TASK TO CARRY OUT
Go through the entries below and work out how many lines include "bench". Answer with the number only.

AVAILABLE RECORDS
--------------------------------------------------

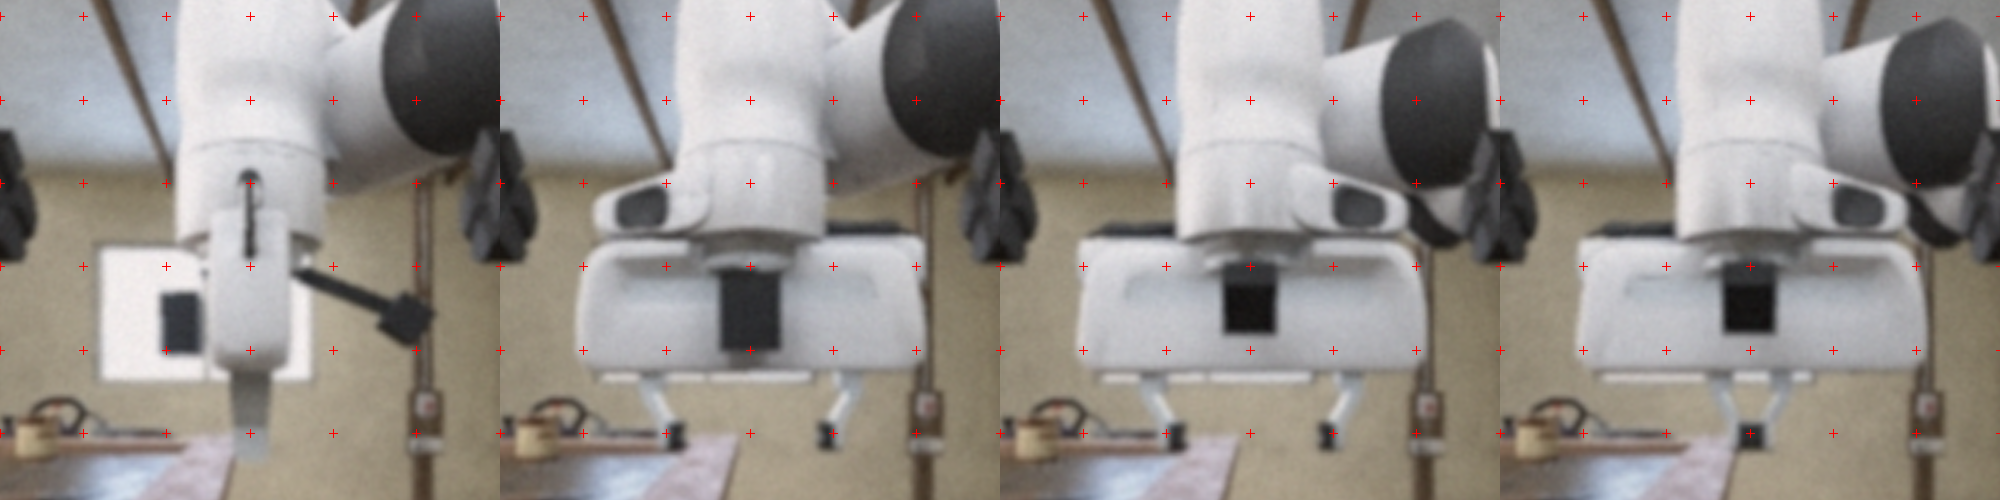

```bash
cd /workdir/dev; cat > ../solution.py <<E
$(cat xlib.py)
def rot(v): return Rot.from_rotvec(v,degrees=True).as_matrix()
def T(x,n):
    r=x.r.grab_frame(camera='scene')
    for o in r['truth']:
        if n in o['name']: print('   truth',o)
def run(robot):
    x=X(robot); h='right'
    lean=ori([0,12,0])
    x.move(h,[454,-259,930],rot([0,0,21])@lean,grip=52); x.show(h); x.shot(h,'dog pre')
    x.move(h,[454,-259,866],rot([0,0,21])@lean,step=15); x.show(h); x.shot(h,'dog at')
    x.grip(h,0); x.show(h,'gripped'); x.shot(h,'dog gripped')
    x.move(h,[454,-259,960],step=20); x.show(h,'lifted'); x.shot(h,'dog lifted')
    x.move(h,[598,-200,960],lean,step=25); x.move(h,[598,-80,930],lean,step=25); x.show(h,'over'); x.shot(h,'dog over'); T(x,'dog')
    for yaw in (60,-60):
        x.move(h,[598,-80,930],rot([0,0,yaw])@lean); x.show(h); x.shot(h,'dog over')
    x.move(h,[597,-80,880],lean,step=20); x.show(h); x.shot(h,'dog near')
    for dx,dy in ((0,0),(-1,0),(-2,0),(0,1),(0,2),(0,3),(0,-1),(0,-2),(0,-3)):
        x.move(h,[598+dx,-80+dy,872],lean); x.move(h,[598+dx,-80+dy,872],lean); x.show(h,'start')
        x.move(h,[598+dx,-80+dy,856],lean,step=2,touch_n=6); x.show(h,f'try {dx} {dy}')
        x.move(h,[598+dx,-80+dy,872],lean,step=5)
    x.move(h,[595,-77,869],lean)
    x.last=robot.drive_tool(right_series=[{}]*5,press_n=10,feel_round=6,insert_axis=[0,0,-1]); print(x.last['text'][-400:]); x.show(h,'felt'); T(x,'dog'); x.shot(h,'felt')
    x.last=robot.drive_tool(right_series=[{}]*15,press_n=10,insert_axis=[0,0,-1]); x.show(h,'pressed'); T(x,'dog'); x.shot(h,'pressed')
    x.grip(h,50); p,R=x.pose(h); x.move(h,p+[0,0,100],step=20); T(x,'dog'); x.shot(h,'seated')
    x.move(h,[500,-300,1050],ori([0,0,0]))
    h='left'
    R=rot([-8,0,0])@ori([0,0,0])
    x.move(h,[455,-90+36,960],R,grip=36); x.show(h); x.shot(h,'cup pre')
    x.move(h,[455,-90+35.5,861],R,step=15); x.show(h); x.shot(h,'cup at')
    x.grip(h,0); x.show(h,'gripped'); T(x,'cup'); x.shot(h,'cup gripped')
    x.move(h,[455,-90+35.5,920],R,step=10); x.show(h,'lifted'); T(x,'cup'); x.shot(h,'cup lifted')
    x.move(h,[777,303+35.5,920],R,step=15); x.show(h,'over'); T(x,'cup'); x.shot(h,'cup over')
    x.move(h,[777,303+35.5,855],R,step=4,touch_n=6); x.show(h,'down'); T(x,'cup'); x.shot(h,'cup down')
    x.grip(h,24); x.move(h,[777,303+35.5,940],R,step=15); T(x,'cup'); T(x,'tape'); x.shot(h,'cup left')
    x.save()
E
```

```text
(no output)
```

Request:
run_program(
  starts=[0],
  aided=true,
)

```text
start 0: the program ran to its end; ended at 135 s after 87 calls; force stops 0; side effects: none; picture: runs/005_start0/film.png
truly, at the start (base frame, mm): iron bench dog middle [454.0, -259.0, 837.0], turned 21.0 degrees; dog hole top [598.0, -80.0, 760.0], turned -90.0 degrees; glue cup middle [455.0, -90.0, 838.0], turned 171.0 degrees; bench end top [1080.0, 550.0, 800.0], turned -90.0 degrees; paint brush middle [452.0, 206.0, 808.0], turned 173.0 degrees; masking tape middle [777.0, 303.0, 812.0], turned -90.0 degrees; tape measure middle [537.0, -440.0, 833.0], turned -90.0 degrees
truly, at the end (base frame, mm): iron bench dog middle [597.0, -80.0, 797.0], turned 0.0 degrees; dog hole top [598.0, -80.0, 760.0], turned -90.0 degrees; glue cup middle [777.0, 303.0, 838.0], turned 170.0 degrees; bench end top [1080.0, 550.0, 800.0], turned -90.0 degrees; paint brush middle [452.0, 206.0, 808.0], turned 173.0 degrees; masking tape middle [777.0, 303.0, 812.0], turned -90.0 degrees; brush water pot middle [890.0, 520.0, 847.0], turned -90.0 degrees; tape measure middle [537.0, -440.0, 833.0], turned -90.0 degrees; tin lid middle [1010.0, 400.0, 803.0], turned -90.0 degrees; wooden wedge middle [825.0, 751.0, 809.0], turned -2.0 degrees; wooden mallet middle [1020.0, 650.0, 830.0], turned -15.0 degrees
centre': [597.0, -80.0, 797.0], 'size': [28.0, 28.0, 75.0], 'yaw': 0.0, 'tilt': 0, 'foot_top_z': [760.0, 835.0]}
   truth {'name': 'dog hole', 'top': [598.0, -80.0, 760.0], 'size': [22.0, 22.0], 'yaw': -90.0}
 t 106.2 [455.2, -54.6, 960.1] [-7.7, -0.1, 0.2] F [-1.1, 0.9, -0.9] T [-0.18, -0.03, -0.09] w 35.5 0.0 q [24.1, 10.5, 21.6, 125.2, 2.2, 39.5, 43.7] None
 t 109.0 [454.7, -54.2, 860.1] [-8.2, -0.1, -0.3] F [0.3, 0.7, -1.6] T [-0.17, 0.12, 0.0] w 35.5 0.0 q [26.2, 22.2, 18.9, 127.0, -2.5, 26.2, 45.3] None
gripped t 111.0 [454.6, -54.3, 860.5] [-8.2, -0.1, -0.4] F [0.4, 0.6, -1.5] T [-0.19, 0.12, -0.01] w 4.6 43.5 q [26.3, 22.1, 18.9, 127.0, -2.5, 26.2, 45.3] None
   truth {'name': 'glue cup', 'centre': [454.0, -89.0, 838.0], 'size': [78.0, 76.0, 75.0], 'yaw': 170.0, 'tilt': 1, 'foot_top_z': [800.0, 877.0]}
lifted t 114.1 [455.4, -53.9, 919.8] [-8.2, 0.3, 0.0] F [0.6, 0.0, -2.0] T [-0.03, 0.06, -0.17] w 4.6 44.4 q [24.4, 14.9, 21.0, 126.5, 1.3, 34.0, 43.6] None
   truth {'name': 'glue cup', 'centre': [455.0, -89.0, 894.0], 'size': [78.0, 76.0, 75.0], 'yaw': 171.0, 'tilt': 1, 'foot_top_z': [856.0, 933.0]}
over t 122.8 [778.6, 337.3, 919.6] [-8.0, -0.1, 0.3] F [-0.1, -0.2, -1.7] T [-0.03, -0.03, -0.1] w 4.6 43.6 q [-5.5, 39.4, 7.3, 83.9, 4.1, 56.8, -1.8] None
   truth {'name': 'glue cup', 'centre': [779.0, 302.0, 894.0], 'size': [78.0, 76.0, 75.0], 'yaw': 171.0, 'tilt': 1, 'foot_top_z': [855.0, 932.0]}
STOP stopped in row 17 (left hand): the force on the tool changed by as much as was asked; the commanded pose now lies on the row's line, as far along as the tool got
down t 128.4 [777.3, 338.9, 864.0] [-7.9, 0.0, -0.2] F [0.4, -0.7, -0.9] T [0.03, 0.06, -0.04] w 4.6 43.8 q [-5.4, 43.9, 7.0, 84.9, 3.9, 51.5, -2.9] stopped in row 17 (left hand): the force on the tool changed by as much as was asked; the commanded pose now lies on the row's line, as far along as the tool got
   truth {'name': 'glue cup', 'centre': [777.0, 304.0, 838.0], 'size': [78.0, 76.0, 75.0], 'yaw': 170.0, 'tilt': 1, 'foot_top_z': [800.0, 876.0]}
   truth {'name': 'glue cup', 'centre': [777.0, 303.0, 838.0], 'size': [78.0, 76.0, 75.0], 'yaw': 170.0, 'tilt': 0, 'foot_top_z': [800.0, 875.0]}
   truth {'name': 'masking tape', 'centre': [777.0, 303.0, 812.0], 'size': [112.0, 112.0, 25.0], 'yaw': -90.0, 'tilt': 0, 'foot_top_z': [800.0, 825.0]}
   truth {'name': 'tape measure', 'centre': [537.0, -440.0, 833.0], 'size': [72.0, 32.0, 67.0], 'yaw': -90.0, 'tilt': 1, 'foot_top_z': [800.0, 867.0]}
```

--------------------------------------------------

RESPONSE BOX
2